Every living thing - man to the tiniest insect is frightened of death. It has been established that even a tree feels pain and an instrument has recorded the crying sounds of a plant emanate while it was being cut! A man suffering unbearable pain with an incurable illness, will want to live even though death may bring an end to his pain and suffering. A man may sacrifice his limbs or any part of the body as long as he can live!
Cling to Panchaskanda
Until we can develop the Sotapanna wisdom, we will continue to cling to this Panchaskanda, which we call our Personality.

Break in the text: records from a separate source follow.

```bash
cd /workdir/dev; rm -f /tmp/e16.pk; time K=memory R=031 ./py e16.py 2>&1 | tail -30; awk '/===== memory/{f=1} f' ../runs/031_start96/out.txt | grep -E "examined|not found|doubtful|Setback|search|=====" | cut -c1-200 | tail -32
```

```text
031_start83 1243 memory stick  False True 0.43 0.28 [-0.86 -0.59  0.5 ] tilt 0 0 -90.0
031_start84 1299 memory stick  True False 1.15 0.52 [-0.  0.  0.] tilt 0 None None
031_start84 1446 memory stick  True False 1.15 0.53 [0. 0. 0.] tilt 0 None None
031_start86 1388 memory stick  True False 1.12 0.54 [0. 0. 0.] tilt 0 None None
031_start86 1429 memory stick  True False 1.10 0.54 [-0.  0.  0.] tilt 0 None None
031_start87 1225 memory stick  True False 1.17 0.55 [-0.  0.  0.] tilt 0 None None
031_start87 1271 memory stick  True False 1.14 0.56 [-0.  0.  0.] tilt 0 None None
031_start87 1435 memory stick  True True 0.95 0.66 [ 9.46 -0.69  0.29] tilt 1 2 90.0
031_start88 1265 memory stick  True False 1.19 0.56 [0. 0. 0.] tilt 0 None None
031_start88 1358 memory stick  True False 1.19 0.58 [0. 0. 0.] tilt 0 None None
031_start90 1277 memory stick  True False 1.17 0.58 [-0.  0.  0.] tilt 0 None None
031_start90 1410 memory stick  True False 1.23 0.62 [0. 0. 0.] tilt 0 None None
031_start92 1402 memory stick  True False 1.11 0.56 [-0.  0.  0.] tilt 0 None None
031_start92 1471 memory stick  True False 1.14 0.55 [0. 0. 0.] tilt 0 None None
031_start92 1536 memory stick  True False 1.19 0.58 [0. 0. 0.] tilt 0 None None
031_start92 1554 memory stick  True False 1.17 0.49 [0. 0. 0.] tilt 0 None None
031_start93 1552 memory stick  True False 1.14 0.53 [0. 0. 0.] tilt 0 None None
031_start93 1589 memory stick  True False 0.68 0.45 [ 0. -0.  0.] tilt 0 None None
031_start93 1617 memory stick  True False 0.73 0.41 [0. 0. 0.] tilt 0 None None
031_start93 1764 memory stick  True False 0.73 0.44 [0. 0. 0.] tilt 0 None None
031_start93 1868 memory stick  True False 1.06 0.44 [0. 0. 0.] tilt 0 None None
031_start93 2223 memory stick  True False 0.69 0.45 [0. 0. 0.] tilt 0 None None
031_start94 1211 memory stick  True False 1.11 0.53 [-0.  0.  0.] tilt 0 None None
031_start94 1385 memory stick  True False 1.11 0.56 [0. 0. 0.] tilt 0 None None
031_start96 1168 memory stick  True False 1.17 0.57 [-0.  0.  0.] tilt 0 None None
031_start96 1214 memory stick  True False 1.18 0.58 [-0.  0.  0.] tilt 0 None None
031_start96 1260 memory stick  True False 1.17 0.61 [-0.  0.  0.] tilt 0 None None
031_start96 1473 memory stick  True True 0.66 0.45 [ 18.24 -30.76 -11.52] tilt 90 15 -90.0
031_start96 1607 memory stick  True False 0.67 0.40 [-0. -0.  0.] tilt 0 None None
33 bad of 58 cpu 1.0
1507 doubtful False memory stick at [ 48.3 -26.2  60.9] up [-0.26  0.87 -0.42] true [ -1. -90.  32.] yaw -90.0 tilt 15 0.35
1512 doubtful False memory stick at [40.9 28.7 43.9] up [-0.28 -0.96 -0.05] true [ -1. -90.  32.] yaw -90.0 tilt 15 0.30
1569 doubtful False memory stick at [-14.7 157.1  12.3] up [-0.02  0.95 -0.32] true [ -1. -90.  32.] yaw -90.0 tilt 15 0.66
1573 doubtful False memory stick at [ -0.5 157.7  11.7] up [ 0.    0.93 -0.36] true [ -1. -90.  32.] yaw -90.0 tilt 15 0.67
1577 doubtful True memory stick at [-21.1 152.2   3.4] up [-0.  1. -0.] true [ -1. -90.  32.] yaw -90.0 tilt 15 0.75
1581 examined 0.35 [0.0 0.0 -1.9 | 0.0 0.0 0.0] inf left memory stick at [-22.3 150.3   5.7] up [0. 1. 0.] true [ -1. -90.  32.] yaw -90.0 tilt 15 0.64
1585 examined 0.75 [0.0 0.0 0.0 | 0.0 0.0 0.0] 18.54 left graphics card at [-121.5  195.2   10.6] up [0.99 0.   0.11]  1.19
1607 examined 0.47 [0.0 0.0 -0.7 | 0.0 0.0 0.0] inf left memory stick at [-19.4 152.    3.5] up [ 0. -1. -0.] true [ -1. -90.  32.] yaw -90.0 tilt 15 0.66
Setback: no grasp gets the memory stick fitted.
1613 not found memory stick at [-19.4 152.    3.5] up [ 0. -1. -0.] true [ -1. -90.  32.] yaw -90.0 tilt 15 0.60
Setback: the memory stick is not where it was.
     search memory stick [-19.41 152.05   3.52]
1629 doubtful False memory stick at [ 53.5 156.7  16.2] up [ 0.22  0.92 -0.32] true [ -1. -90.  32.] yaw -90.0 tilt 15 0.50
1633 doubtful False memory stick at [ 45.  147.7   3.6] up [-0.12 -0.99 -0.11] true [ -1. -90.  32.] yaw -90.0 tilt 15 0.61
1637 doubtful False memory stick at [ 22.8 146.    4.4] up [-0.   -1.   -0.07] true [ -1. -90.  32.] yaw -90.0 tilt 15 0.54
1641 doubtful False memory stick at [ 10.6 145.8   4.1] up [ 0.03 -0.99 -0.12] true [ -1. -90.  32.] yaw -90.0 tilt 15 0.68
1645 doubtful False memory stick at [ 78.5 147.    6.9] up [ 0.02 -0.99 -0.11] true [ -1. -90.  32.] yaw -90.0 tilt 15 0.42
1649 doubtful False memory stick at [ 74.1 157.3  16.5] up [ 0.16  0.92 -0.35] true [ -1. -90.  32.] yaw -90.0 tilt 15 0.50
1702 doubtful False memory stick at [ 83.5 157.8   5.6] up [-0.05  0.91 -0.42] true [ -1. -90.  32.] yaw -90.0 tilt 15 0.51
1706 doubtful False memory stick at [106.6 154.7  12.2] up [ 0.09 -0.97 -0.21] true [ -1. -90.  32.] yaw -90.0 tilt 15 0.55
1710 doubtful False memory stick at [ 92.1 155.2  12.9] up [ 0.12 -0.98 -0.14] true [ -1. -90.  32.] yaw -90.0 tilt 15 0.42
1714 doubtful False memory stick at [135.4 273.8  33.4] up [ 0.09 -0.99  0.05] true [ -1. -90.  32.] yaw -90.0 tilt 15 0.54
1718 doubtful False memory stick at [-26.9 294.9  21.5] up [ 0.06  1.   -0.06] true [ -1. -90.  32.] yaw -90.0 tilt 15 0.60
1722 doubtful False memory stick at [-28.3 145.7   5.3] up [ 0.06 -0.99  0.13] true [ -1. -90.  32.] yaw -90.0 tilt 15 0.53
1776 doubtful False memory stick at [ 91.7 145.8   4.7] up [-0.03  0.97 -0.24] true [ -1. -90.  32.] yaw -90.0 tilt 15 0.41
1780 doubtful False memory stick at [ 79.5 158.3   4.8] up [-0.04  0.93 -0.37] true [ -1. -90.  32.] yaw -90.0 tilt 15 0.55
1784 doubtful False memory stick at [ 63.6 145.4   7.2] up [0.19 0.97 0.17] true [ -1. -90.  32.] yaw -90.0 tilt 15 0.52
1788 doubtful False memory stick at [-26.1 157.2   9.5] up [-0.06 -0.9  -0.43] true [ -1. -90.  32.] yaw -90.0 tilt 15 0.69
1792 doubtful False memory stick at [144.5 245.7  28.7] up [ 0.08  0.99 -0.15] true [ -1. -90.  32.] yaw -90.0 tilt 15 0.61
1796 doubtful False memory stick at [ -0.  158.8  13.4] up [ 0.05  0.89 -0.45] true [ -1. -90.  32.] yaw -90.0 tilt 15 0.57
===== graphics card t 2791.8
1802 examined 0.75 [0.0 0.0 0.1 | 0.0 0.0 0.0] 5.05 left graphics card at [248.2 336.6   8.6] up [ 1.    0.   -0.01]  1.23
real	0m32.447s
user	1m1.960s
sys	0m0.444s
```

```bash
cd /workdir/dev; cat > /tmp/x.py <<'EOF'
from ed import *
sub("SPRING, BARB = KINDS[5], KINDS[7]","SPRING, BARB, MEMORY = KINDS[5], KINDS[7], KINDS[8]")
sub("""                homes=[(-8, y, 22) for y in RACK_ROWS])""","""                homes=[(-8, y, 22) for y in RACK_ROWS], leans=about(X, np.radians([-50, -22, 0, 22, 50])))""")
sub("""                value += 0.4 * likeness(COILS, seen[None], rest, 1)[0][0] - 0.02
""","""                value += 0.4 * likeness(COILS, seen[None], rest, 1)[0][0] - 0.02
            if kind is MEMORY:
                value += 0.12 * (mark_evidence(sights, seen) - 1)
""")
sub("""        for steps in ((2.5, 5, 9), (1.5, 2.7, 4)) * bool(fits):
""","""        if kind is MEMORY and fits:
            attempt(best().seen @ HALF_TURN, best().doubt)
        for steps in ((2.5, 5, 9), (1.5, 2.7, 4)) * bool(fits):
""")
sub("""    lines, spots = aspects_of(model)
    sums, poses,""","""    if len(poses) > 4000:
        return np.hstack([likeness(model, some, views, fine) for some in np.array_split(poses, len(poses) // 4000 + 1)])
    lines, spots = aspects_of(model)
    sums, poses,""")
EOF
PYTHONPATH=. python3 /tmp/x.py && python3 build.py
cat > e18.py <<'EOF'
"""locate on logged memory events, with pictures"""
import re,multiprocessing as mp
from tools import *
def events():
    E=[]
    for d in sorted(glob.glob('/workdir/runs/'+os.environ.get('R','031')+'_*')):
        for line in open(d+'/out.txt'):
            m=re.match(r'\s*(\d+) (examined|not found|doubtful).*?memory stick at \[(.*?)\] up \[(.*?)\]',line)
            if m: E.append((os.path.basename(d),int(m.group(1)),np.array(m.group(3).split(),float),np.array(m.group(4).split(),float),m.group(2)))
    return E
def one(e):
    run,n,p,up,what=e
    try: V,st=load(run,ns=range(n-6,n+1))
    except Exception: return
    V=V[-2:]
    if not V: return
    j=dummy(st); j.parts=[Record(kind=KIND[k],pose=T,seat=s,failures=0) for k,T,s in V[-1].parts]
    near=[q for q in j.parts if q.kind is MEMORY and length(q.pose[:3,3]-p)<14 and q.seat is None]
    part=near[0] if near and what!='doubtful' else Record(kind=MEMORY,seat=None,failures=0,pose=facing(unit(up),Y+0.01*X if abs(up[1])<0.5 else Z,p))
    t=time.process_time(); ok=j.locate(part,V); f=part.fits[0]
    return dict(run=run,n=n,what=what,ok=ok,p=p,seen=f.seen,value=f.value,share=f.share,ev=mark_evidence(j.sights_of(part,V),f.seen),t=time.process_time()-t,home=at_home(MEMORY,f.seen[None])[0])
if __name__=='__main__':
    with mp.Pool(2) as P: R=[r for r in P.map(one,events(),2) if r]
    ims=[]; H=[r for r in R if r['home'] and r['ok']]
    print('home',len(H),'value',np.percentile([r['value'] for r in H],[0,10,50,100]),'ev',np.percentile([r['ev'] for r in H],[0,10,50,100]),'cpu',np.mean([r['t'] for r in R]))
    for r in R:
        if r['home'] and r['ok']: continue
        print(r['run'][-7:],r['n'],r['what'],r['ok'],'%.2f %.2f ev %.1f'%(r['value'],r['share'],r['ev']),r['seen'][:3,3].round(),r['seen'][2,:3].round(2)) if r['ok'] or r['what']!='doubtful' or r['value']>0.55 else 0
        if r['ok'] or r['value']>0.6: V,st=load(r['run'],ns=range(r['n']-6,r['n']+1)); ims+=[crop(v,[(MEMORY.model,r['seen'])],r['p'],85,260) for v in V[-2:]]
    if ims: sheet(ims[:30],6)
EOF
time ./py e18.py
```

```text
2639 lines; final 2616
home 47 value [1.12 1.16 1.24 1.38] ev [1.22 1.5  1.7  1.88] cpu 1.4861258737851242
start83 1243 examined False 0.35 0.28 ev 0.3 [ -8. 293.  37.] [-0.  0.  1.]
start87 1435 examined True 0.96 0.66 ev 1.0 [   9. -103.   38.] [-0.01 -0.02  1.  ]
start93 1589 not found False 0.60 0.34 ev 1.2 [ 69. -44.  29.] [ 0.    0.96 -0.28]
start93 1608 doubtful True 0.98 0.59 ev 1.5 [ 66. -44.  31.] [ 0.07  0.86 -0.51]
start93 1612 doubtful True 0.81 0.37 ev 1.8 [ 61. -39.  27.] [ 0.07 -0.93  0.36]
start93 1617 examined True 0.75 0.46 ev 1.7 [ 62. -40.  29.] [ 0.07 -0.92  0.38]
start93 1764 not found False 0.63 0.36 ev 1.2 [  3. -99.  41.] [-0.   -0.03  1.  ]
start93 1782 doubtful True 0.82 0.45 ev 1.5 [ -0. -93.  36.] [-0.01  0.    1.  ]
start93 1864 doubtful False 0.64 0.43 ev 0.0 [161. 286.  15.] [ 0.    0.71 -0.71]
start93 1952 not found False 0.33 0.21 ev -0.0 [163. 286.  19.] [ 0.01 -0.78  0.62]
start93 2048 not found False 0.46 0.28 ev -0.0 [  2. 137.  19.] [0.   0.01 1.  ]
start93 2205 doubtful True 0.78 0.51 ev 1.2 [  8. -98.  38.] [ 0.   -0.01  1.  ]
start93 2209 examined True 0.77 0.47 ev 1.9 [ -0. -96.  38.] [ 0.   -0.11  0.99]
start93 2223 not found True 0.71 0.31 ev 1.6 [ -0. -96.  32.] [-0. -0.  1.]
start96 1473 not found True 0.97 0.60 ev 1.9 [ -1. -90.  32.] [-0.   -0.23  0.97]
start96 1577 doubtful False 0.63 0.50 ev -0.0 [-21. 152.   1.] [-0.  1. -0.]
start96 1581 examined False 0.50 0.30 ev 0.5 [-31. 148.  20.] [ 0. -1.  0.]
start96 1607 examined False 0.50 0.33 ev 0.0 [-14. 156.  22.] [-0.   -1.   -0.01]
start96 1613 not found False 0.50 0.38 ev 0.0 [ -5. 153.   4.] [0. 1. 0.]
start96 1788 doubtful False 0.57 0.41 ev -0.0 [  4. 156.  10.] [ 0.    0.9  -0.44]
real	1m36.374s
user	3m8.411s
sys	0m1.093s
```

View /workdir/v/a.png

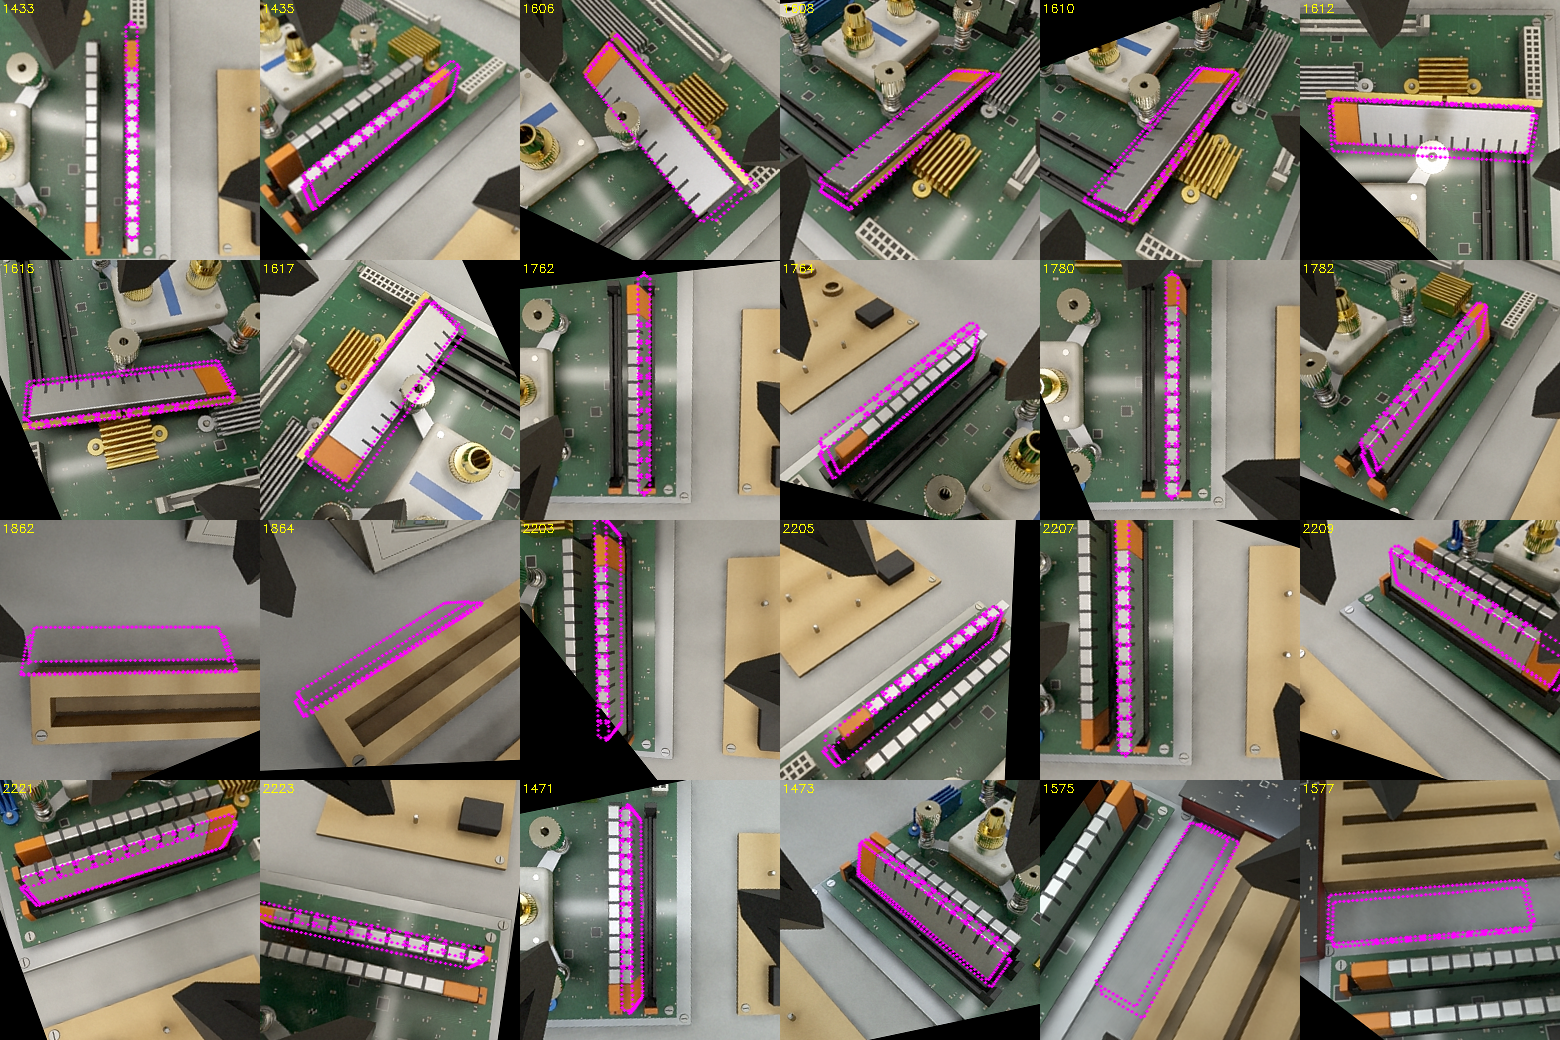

The Buddha during His 45 years of preaching the Dhamma, has explained in so many ways, that as long as we continue to Grasp (Upadana) Existence (Bhavo) there will be birth and suffering. We are grasping existence (Upadana pacchaya Bhavo) to satisfy the so called pleasures of the world of senses i.e. Visible Forms, Sound, Odour, Taste,, Tangible Things and Mind Objects such as Ideas or Thoughts. This is brought about by our Thirst (Thanha), which we want to quench by grasping (Upadana) Existence (Bhavo). As long as we grasp and are attached to this non existing ME or I, we cannot achieve Mokshya. This is how I understand Paticcasamuppada (Dependent origination).
Buddhism is profound and is for contemplation. A Buddhist can achieve Mokshya or Nibbana only by his own efforts and never by prayer. The Buddha is our Teacher. We have to study and get through the 'examinations' by our own efforts. We pay obeisance to the Buddha as our Teacher and not as our Saviour. We do not pray to Buddha to save us. We have to save ourselves and achieve Mokshya by our own efforts by following the path - The Noble Eightfold Path of the Buddha. That is why the practice of Buddhism is not easy. It requires determined effort (Virya) and Right Understanding (Samma Dhitti) Unlike other religions, Nirvana can be experienced in this world without having to wait till death.